The police must do its duty without fear or favour, and senior officer must coax their subordinates to give due regard to the upholding of human rights.
CORRECTIVE MEASURES
Right from lower classes, the curriculum must include lessons which have a moral and impress the psyche of school children, implanting lessons in good manner, love for truth, non-violence and concern for neighbours and their well-being as one’s own well-being can be best guaranteed by the welfare of others. The children as well as grown-up people must be encouraged to adopt a philosophy of life which makes them sure that they cannot go scot-free for their wrong doings, either at the hands of the law of the land or under God’s law of justice from which nobody can escape.
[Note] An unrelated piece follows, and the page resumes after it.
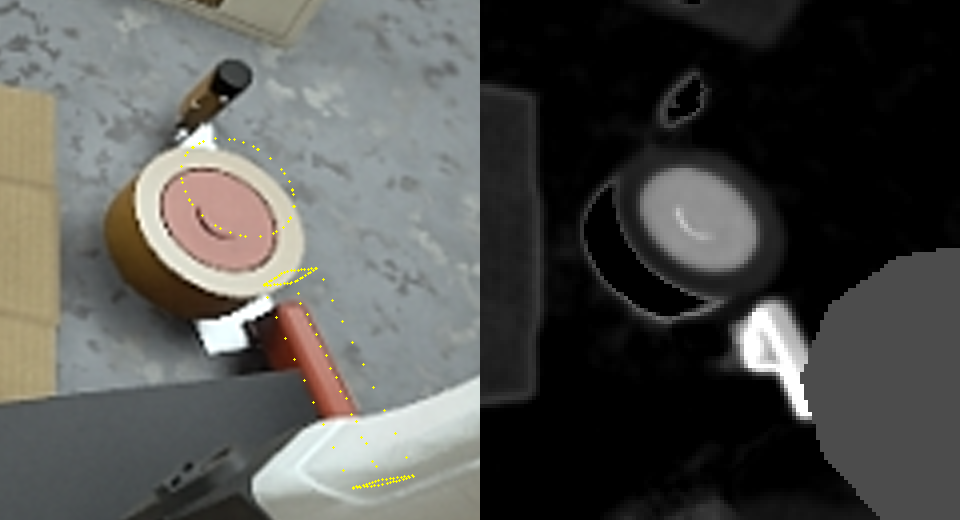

People must be made to realise that all religions of the world, in varying forms, speak of man’s accountability for his actions and answerability to what he did. They must believe that:
Kareeb hai yaar roz-e-mehshar / Chhupega kushton ka khoon kyonkar / Jo chup rahegi zubaan-e-khanjar / lahoo pukarega aasteen ka (O friend! The Day of Judgment is near / How will the murder of the victims remain undetected / If the tongue of the dagger will keep mum, still the blood on the sleeve will shout!)